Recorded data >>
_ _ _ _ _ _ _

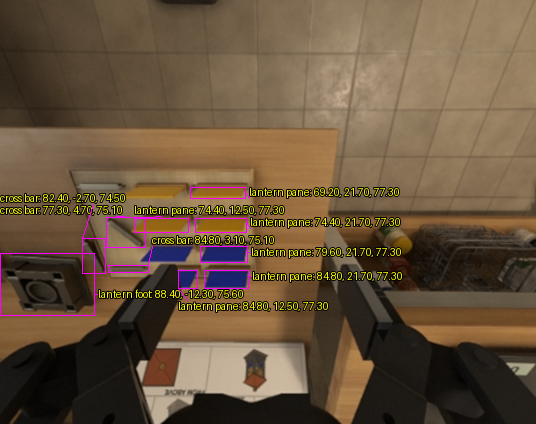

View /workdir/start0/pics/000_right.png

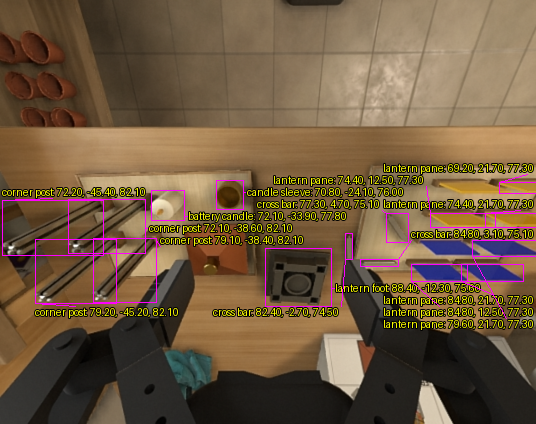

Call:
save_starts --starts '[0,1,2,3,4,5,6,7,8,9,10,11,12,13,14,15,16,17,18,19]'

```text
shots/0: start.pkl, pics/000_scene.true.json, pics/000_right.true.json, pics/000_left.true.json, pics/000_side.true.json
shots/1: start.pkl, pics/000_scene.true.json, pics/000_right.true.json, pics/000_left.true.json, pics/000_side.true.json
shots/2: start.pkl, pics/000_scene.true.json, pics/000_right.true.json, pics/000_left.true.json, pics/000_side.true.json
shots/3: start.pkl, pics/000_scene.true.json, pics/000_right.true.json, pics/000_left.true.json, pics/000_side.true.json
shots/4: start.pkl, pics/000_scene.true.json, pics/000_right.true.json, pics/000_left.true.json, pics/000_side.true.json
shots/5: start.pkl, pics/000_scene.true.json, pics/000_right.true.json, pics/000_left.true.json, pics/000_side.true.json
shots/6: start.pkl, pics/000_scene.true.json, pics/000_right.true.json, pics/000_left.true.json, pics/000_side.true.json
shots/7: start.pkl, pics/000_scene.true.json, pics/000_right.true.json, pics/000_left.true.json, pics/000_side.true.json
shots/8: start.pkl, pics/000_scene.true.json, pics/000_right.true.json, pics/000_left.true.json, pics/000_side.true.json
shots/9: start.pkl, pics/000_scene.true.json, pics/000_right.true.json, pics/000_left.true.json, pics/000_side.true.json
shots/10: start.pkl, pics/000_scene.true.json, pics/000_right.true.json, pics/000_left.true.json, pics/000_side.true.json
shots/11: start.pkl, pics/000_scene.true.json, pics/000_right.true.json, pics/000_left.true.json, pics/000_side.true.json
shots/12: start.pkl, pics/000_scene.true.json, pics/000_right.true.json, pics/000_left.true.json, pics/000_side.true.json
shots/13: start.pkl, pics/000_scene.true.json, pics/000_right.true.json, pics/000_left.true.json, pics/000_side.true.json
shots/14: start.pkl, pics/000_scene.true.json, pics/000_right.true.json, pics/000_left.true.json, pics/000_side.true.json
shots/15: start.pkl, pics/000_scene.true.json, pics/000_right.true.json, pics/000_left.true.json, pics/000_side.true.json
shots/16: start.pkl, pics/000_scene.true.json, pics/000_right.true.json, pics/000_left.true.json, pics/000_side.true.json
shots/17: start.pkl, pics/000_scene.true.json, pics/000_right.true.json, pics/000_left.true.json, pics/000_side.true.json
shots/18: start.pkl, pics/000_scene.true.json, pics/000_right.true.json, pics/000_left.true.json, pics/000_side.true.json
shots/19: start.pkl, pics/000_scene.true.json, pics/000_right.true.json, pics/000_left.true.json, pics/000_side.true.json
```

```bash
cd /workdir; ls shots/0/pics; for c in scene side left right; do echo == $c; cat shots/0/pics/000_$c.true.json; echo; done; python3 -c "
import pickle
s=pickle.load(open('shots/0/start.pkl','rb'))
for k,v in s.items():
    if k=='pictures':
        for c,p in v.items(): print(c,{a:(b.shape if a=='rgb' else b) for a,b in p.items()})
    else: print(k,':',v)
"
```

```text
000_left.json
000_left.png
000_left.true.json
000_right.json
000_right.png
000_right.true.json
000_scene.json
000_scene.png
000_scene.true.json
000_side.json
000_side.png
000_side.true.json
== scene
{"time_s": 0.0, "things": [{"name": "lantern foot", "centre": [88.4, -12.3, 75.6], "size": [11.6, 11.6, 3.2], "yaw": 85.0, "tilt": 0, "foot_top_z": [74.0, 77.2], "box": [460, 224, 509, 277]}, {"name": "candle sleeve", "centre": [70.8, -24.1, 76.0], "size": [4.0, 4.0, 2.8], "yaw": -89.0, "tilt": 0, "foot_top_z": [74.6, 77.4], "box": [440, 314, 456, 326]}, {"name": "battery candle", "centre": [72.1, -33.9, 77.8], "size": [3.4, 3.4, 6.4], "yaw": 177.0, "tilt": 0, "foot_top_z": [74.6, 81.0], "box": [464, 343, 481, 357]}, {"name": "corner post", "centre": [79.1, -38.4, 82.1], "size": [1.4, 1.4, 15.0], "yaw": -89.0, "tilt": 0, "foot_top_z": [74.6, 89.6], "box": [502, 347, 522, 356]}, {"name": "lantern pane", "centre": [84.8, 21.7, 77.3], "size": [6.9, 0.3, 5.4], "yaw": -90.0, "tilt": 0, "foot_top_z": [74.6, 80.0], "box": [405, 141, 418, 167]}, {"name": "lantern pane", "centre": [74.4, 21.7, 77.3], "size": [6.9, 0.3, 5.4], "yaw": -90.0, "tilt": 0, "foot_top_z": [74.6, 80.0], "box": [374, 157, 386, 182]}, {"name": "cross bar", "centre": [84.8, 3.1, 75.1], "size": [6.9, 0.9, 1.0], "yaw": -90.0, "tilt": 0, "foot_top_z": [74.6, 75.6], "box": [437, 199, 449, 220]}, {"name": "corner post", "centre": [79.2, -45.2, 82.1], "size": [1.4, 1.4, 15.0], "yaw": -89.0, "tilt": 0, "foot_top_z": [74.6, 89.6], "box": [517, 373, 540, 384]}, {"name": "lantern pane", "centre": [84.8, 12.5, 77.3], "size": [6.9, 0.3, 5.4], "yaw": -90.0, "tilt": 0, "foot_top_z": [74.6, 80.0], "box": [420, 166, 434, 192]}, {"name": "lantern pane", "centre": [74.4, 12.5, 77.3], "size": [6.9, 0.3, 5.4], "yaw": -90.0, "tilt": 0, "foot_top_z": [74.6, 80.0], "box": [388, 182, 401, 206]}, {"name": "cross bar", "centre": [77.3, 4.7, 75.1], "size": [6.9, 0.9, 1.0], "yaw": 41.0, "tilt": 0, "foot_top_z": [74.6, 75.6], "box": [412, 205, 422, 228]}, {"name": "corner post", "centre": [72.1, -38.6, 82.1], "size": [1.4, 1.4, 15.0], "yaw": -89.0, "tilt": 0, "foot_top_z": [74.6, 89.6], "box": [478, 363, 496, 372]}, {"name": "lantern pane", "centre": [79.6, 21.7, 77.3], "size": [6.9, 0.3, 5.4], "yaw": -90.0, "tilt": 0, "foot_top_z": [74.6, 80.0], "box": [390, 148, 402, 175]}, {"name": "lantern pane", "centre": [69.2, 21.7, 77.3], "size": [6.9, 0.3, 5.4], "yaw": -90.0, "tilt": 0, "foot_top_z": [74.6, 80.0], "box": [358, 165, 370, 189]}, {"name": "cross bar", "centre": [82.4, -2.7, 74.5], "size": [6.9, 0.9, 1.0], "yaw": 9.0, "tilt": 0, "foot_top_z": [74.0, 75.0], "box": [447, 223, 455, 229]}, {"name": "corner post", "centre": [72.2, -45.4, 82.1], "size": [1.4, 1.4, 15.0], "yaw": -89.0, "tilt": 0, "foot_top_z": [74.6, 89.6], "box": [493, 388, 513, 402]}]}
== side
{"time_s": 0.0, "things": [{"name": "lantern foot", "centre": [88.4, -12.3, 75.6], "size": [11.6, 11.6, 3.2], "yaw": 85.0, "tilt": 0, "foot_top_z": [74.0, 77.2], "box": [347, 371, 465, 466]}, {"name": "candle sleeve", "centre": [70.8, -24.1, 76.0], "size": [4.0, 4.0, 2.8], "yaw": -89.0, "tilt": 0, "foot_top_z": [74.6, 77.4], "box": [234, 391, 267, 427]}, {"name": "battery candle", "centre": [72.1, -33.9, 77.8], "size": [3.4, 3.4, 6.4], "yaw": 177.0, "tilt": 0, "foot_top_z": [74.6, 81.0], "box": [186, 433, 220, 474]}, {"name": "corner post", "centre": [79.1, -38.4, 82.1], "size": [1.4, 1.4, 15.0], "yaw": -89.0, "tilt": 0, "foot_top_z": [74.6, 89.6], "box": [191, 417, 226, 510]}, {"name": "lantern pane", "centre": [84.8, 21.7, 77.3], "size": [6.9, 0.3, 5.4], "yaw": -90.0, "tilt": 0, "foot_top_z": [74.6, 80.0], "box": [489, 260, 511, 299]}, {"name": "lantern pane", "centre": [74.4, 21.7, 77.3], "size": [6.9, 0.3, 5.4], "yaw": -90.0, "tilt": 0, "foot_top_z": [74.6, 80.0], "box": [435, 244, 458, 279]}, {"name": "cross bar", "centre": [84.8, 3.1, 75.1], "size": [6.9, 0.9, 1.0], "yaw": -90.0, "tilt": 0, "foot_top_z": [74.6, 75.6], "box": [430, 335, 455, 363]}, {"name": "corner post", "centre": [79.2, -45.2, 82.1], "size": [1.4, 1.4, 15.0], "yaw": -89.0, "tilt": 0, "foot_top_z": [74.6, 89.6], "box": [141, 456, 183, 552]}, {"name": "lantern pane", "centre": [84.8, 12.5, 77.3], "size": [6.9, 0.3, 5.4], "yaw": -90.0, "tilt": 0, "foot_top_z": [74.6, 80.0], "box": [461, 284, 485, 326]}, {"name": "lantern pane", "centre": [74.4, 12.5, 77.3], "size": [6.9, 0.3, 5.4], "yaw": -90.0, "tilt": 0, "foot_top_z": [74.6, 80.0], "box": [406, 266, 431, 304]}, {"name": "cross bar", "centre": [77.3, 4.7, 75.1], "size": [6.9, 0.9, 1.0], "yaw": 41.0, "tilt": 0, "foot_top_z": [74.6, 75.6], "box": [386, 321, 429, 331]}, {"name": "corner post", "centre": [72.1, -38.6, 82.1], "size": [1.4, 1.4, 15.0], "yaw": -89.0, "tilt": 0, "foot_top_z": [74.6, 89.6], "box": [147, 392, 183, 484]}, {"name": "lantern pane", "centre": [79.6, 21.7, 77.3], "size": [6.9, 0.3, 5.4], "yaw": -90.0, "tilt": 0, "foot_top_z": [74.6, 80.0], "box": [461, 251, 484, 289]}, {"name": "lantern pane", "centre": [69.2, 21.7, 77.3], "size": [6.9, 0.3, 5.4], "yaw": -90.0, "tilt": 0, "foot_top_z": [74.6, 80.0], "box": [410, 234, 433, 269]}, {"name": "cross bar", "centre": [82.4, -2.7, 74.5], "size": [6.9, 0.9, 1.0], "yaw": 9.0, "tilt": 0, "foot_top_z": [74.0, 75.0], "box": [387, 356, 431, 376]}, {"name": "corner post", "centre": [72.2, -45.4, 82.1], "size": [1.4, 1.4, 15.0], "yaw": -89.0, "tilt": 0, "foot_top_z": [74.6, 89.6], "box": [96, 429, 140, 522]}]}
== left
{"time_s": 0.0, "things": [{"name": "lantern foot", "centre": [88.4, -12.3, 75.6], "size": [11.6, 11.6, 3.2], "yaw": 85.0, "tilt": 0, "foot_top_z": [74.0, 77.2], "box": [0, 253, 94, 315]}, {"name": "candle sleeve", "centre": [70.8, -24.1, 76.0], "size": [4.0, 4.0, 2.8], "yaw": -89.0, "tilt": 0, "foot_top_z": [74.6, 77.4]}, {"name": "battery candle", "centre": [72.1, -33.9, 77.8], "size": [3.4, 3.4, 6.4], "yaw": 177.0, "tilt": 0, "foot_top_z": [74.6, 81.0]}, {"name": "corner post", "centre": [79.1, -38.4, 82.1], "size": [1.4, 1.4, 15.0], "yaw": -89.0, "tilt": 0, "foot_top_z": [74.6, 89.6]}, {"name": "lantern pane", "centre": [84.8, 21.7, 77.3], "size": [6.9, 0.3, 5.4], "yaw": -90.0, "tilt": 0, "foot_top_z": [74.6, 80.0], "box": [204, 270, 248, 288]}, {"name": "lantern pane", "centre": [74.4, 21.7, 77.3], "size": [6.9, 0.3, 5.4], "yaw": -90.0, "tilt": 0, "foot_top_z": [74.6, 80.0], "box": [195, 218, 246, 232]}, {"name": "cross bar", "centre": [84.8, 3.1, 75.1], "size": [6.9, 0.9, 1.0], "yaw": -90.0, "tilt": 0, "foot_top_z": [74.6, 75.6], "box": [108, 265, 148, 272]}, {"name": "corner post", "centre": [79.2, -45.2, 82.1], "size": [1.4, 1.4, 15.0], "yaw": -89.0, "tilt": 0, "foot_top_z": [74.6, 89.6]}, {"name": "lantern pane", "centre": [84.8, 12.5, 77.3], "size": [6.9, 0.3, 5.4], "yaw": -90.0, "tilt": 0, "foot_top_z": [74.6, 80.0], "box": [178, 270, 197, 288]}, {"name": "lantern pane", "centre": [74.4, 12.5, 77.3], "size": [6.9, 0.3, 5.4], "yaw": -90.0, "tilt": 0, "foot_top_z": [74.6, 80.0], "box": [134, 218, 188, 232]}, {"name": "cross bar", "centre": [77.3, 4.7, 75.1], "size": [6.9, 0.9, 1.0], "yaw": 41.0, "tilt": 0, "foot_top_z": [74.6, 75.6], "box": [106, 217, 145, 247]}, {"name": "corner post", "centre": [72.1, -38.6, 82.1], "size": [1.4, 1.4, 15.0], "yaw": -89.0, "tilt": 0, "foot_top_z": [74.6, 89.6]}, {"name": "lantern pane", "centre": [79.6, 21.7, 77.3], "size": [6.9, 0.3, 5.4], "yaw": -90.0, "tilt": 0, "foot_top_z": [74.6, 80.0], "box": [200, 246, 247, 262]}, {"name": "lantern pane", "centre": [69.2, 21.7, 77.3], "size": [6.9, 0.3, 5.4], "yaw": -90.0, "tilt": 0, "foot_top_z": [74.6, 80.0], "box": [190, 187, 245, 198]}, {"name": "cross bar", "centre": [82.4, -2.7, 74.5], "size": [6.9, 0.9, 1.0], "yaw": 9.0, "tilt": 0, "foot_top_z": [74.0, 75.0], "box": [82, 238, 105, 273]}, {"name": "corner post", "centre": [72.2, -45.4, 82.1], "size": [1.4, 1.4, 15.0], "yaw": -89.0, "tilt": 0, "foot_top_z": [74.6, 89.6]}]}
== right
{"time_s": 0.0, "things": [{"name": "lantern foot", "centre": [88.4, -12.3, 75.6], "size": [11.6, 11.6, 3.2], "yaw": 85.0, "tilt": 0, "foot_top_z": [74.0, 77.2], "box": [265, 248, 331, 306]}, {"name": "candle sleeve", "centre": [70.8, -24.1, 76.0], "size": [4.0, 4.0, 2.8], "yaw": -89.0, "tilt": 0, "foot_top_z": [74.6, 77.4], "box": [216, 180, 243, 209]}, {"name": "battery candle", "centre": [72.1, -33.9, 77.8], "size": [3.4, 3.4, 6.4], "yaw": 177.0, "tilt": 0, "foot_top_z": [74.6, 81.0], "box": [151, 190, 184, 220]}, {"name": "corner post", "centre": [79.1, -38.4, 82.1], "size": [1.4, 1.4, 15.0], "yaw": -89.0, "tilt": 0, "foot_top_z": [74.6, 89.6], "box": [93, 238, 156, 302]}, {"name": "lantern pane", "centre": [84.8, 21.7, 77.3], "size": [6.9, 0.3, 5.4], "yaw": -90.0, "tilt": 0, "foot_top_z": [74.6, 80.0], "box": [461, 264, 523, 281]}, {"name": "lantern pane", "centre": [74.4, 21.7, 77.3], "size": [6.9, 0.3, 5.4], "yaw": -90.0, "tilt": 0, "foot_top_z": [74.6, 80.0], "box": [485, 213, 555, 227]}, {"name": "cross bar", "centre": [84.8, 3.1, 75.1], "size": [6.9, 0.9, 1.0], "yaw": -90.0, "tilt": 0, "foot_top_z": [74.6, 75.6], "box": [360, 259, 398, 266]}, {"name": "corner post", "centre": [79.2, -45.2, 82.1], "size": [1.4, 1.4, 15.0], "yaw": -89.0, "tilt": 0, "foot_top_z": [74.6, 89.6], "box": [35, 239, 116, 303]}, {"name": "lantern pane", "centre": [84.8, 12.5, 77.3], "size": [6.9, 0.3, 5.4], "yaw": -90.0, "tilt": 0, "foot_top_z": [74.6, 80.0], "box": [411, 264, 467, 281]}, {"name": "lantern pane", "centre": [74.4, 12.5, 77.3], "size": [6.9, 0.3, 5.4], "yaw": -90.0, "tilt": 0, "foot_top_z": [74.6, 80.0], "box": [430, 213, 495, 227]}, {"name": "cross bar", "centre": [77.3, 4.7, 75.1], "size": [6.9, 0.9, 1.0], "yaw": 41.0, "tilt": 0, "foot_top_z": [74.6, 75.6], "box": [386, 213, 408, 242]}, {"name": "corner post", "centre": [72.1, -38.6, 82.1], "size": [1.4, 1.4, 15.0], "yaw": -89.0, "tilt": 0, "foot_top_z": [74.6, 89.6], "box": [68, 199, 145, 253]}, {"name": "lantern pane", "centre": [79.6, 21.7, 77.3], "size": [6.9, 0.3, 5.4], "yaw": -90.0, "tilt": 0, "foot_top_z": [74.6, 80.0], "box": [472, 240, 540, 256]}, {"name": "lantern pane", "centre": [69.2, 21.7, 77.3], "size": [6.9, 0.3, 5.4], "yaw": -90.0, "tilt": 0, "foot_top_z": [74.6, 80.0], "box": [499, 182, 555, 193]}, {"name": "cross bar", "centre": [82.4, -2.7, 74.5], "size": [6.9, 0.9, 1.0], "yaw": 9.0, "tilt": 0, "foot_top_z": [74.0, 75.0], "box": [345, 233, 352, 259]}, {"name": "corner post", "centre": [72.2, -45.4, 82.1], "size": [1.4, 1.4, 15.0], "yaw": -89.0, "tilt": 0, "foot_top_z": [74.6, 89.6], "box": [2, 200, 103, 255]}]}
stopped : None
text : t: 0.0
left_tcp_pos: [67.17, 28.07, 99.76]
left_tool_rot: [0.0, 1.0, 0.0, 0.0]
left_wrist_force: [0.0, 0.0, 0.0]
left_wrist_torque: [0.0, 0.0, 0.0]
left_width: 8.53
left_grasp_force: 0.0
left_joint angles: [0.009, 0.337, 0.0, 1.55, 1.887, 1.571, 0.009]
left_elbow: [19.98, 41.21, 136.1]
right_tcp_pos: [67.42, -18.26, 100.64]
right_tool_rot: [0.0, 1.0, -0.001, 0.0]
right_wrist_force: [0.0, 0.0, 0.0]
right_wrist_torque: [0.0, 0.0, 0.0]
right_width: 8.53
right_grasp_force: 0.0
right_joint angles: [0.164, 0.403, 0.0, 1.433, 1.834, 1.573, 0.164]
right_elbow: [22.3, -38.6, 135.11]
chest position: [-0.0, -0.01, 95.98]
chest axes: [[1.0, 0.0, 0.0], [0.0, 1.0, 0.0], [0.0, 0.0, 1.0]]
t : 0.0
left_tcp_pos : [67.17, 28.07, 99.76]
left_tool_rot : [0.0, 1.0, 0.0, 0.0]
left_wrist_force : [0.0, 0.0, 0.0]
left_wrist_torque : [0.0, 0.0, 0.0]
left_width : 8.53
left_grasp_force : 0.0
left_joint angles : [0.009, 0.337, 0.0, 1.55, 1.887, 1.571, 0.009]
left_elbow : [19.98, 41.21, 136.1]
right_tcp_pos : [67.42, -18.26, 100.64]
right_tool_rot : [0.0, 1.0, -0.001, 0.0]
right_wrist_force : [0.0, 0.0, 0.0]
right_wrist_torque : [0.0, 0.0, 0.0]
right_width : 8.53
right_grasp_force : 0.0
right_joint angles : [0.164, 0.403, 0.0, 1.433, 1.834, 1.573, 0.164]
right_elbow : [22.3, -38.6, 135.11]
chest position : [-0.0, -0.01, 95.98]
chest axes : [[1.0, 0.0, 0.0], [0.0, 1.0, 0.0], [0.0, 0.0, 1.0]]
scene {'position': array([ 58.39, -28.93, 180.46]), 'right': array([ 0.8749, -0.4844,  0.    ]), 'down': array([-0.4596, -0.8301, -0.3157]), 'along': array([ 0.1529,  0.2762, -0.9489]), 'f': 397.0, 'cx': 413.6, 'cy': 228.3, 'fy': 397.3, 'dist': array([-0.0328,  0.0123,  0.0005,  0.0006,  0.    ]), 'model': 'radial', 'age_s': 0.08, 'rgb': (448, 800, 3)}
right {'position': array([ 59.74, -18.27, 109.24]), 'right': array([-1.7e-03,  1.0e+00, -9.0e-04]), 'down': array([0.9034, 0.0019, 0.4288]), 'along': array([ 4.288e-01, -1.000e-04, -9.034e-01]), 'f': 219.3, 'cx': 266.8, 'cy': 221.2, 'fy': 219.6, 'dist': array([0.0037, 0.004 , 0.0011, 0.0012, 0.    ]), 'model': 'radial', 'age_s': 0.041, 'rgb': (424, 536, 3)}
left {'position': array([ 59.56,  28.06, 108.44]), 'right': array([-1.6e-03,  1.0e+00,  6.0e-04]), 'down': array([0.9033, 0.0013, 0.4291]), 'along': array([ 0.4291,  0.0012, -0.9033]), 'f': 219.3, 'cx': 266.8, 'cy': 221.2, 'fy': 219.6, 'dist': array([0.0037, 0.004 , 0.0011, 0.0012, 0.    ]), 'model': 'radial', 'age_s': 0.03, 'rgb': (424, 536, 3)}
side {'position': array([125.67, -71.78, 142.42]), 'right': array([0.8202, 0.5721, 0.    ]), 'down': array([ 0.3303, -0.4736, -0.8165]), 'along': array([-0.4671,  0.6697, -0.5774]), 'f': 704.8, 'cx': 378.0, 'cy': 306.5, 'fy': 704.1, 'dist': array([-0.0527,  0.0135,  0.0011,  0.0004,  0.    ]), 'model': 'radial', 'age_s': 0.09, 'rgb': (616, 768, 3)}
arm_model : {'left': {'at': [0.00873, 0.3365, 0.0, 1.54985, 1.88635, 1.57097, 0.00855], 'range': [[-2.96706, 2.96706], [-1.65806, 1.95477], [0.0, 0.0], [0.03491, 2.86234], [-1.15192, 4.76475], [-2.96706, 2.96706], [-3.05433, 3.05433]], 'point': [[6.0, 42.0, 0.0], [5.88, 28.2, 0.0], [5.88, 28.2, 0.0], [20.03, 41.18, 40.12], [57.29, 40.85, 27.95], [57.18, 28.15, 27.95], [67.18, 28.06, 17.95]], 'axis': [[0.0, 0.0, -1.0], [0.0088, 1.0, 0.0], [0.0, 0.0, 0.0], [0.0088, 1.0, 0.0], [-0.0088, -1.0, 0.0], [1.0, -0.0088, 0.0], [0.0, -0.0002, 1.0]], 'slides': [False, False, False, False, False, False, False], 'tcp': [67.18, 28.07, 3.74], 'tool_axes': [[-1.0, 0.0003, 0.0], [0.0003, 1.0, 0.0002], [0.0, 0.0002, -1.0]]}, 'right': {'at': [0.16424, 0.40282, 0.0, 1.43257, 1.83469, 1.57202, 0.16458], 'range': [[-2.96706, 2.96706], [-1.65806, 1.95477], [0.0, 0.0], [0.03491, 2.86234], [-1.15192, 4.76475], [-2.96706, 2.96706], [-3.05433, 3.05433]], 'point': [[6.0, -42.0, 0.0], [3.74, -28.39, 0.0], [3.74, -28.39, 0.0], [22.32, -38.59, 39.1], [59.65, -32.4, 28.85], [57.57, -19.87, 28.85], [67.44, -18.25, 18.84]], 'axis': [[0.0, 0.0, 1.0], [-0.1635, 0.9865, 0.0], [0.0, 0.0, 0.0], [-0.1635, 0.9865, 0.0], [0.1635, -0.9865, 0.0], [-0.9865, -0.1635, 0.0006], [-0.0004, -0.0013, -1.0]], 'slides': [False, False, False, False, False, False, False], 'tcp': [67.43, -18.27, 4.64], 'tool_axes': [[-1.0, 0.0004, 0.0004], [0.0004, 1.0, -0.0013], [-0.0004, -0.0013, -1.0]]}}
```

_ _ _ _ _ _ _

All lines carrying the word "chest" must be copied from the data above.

chest position: [-0.0, -0.01, 95.98]
chest axes: [[1.0, 0.0, 0.0], [0.0, 1.0, 0.0], [0.0, 0.0, 1.0]]
chest position : [-0.0, -0.01, 95.98]
chest axes : [[1.0, 0.0, 0.0], [0.0, 1.0, 0.0], [0.0, 0.0, 1.0]]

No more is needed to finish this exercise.